I have developed a lot of superstitions after getting sick. I never say that I’m cured. I bristle when I think about the word “remission”. I never let my brain dwell too hard on relapse. If any of these thoughts cross my mind, I feel like its going to come back. You see this in those with OCD – thinking that mere thoughts can cause large scale actions.
So when I thought I was relapsing, I did what made sense to me. I didn’t tell anyone.
If I was a better blogger, I would have blogged as this happened. Details get lost as time passes and the acute observations caused by an adrenaline overload fade. This is all in retrospect of what I can safely say was my worst week ever. Even worse than the weeks around when I was diagnosed. Relapse is far more frightening than cancer itself, for many reasons. Tougher treatment, guaranteed time out of work, almost-guaranteed fertility loss, the horrifying idea of a stem-cell transplant (which is quite similar to a bone marrow transplant if we’re talking on levels of severity).
Hodgkin’s relapses are tricky. For people like me who never had what are called “B” symptoms (fevers, night sweats, large unintended weight loss), a relapse can come up as silently as the first occurrence. When I discovered the swollen lymph node in previously cancered armpit, I shut the thoughts up in that dark corner of your mind where you repress memories that later manifest as a 57 year old with a hording problem. And, like those memories, you never really seal them off completely.

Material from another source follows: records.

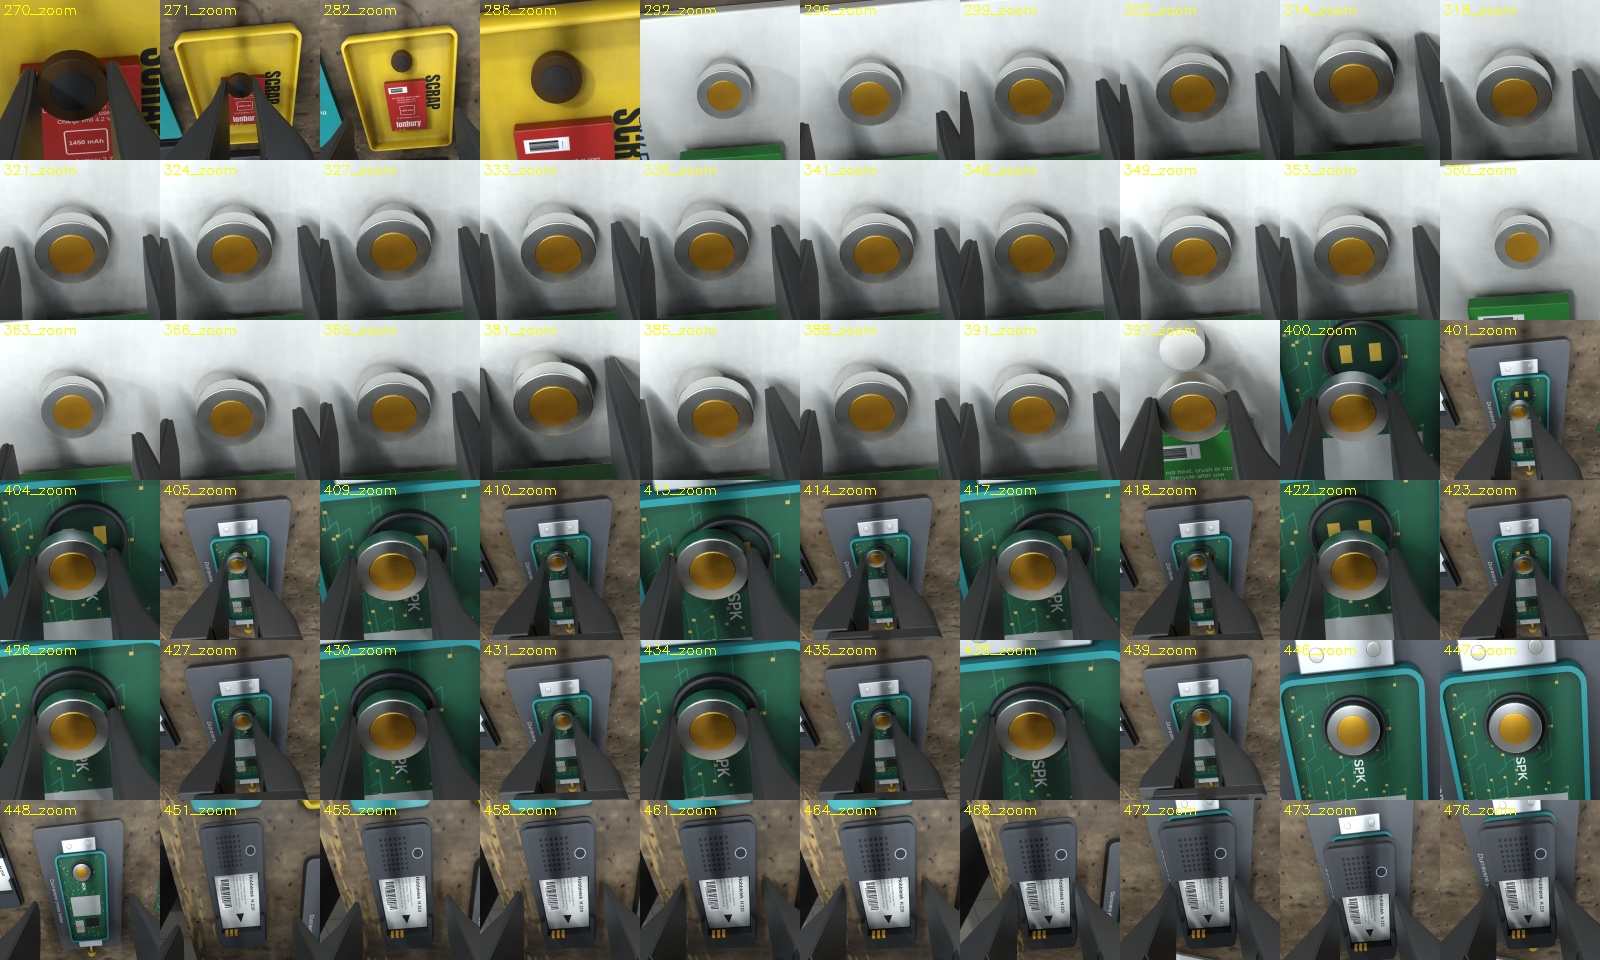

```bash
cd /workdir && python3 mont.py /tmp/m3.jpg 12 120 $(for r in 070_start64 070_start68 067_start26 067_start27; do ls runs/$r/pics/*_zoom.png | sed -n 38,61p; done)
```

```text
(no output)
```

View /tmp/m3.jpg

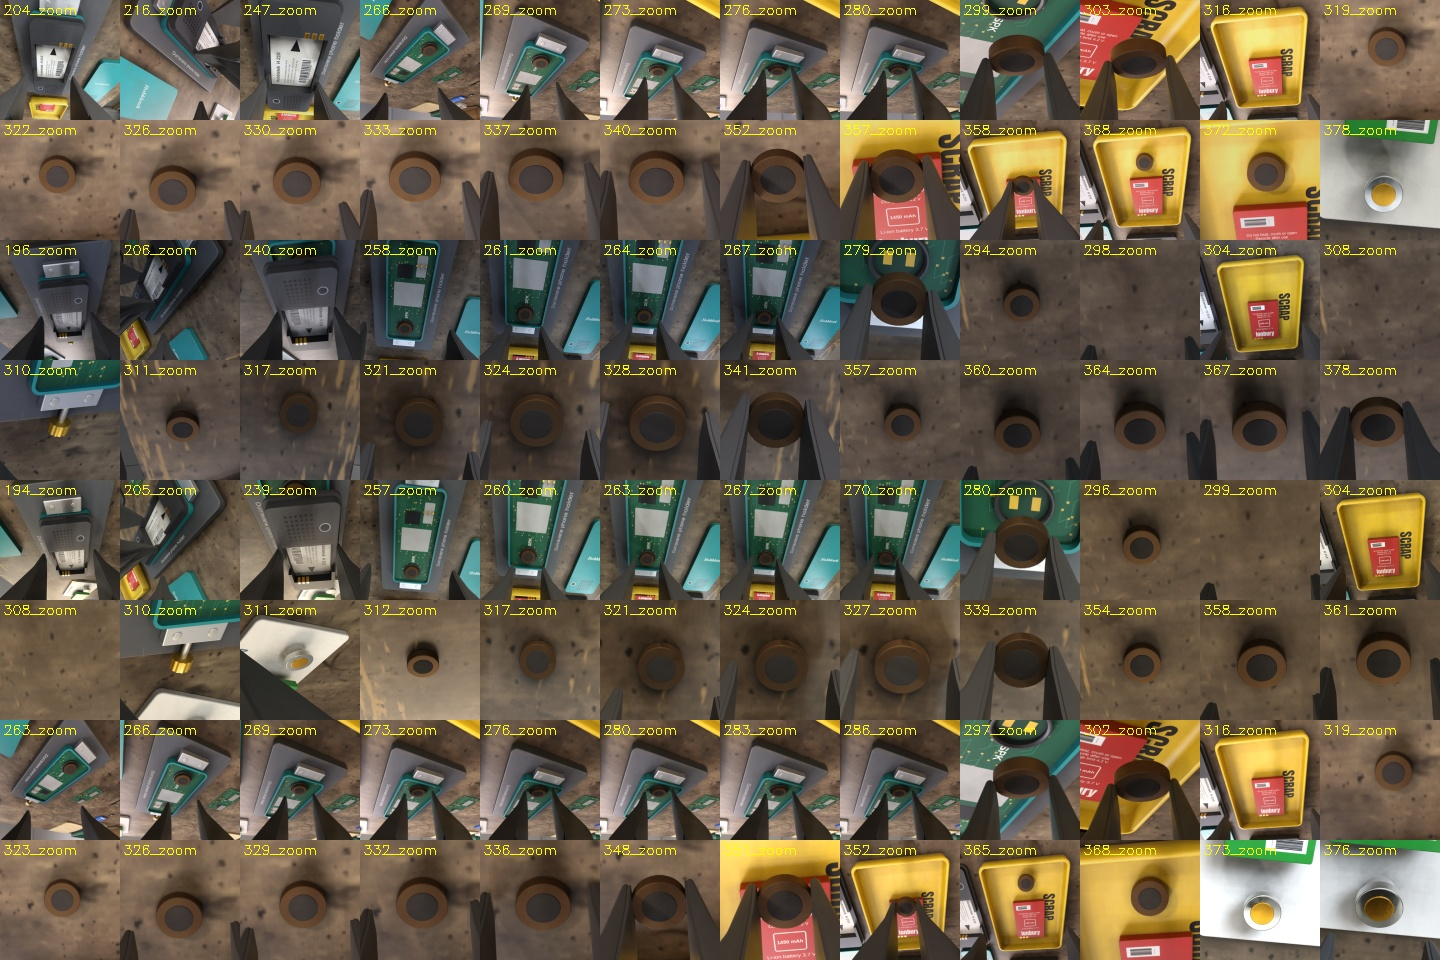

The anxiety grew with every day – and anxiety is a tricky monster. It mimics the exact symptoms a large scale relapse with growing tumors would cause – shortness of breath and breathlessness, pressure in the chest, extreme fatigue, phantom pains in my lymph nodes, abdominal pain, stress hives, and back pain.
Oh the back pain. Alcohol induced back pain is my baseline. Within a few sips of alcohol in the past, my lower back would erupt in spasms. Eventually, as the tumors pressed against my spine, this became a nightly occurrence even without any drinking.
Alcohol was not causing the back pain this time, and the back pain was no where near as severe, but it’s easy to make yourself think anything when you go into crisis mode. Fear elicits the most primal of behaviors and thought processes. For me, this involved regressing to the higher thinking levels necessary only to provide food, water, and sleep. Remembering to put my car into “park” was a challenge.
Who knew a little mass the size of a small marble could cause so much damage?
Friday night through Tuesday, fears simply mounted. Finally on Tuesday, Valentine’s Day, I broke and told the boy, who immediately came over and made me call my doctor. On the upside, my room was spotless for his first introduction to my apartment.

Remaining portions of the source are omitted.